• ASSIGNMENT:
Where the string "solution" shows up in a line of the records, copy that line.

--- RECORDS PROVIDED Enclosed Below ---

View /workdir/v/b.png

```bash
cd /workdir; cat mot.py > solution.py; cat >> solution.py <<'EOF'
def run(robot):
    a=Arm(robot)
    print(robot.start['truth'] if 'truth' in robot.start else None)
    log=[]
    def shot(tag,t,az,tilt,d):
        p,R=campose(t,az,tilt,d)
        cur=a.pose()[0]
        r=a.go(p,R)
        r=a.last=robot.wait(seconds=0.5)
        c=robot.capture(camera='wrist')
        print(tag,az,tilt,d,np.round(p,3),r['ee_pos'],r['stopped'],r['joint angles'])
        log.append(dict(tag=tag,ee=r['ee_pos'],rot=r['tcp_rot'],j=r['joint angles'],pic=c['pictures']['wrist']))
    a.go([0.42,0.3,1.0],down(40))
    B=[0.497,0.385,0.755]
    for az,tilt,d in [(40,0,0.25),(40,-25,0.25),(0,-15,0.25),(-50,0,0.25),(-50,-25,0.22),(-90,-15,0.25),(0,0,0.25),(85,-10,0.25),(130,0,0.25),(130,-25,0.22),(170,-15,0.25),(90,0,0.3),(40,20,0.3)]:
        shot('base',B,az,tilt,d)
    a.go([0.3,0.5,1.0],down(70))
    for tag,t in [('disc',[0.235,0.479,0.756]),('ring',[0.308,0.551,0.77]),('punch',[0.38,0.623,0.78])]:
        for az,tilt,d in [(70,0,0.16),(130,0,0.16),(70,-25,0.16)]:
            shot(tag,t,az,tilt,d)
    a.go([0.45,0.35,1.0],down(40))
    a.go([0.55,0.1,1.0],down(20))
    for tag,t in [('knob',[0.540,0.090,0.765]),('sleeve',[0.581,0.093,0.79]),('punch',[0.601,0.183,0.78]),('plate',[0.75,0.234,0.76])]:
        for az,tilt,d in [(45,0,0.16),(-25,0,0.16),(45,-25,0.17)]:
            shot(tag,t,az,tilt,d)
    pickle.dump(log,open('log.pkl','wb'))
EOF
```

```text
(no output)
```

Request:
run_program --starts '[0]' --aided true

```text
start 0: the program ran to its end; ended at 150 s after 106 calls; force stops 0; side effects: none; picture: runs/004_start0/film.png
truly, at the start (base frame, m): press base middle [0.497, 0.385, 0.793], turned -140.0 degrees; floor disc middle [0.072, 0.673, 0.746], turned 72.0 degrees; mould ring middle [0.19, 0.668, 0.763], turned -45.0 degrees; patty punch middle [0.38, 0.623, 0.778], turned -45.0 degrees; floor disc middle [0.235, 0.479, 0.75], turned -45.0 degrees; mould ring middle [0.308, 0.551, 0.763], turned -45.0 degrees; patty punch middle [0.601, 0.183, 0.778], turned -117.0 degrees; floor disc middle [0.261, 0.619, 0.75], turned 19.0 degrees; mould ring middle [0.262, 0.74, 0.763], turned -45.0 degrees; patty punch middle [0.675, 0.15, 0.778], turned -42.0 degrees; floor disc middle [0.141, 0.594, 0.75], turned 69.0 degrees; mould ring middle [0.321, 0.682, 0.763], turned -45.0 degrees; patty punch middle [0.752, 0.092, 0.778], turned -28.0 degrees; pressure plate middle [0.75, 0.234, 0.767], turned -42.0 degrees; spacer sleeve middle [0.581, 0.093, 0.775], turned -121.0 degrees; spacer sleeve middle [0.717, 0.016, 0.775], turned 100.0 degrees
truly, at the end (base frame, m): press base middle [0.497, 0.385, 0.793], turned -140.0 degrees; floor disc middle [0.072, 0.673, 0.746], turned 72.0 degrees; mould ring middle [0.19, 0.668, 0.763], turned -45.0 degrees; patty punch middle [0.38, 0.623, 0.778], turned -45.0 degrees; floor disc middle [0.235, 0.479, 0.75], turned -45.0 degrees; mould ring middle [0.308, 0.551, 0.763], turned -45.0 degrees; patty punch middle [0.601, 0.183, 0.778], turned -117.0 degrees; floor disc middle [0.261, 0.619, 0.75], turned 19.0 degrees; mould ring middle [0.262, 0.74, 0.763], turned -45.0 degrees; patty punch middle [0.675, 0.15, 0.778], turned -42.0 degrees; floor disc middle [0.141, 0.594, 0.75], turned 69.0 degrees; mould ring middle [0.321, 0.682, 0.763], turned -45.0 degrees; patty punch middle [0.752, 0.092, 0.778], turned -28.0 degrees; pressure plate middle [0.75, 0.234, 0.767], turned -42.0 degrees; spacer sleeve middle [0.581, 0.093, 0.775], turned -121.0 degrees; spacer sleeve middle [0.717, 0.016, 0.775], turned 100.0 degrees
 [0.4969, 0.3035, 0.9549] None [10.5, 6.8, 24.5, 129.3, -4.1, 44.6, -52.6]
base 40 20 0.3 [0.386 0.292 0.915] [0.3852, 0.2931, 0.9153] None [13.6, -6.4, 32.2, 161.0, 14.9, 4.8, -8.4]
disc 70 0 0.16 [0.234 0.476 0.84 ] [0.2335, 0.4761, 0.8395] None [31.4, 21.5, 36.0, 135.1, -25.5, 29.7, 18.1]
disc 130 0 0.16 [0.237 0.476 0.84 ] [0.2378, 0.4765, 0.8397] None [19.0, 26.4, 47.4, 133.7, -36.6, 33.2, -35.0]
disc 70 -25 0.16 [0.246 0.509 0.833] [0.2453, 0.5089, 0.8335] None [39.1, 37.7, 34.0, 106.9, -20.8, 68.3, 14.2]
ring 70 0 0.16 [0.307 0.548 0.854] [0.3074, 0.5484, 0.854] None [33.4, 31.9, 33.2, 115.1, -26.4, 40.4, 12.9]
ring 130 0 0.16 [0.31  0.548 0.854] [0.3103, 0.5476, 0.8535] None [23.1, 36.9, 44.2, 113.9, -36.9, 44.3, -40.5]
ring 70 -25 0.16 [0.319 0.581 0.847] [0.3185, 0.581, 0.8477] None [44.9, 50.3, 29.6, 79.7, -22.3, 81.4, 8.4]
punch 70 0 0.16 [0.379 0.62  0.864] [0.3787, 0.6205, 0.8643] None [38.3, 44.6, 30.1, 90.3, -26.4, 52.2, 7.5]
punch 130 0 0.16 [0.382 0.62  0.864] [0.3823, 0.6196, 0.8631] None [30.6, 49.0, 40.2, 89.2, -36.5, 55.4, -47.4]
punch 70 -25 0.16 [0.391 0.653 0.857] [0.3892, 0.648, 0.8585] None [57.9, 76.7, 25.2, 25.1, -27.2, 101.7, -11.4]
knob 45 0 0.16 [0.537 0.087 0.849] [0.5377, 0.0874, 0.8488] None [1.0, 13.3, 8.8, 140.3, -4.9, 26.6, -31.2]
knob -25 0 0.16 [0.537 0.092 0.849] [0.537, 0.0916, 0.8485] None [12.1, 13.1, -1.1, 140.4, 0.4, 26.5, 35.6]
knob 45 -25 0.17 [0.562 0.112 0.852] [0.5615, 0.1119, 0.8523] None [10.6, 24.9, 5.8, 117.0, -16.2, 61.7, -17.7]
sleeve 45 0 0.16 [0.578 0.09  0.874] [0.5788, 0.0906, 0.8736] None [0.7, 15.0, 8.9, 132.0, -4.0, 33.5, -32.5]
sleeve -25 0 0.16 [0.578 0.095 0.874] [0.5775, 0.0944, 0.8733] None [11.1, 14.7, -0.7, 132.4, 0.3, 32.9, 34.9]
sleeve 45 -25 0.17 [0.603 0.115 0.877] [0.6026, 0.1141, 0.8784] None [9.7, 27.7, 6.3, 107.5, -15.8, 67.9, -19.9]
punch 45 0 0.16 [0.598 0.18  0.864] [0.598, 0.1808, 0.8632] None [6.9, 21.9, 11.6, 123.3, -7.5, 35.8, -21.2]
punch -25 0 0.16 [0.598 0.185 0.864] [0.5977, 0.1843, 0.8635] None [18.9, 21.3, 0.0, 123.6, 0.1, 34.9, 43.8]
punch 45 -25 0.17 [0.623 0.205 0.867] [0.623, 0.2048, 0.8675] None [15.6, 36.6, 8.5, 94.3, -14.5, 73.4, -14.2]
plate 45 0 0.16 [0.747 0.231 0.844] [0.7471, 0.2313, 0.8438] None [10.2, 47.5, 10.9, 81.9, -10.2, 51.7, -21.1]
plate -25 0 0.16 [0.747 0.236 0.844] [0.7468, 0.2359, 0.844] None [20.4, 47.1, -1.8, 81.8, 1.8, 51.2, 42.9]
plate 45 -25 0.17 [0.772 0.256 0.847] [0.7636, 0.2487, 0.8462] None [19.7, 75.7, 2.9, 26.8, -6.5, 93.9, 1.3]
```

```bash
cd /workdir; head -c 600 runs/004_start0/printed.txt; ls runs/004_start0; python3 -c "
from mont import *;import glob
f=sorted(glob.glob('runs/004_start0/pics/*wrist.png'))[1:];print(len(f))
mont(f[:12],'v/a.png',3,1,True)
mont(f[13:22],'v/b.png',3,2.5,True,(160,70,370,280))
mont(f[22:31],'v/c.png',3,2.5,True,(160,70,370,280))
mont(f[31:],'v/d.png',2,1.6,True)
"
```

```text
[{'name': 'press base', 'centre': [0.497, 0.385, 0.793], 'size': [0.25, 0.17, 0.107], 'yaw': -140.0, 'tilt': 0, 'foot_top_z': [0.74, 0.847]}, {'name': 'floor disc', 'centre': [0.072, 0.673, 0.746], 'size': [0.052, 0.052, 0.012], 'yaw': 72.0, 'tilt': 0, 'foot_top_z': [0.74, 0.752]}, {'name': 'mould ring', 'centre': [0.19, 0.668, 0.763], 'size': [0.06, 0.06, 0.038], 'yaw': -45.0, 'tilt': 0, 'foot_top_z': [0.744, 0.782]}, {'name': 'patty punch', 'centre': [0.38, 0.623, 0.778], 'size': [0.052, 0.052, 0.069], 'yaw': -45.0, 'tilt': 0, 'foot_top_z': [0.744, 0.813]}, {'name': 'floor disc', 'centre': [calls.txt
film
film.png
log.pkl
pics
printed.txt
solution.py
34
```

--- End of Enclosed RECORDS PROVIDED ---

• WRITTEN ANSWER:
cd /workdir; cat mot.py > solution.py; cat >> solution.py <<'EOF'
solution.py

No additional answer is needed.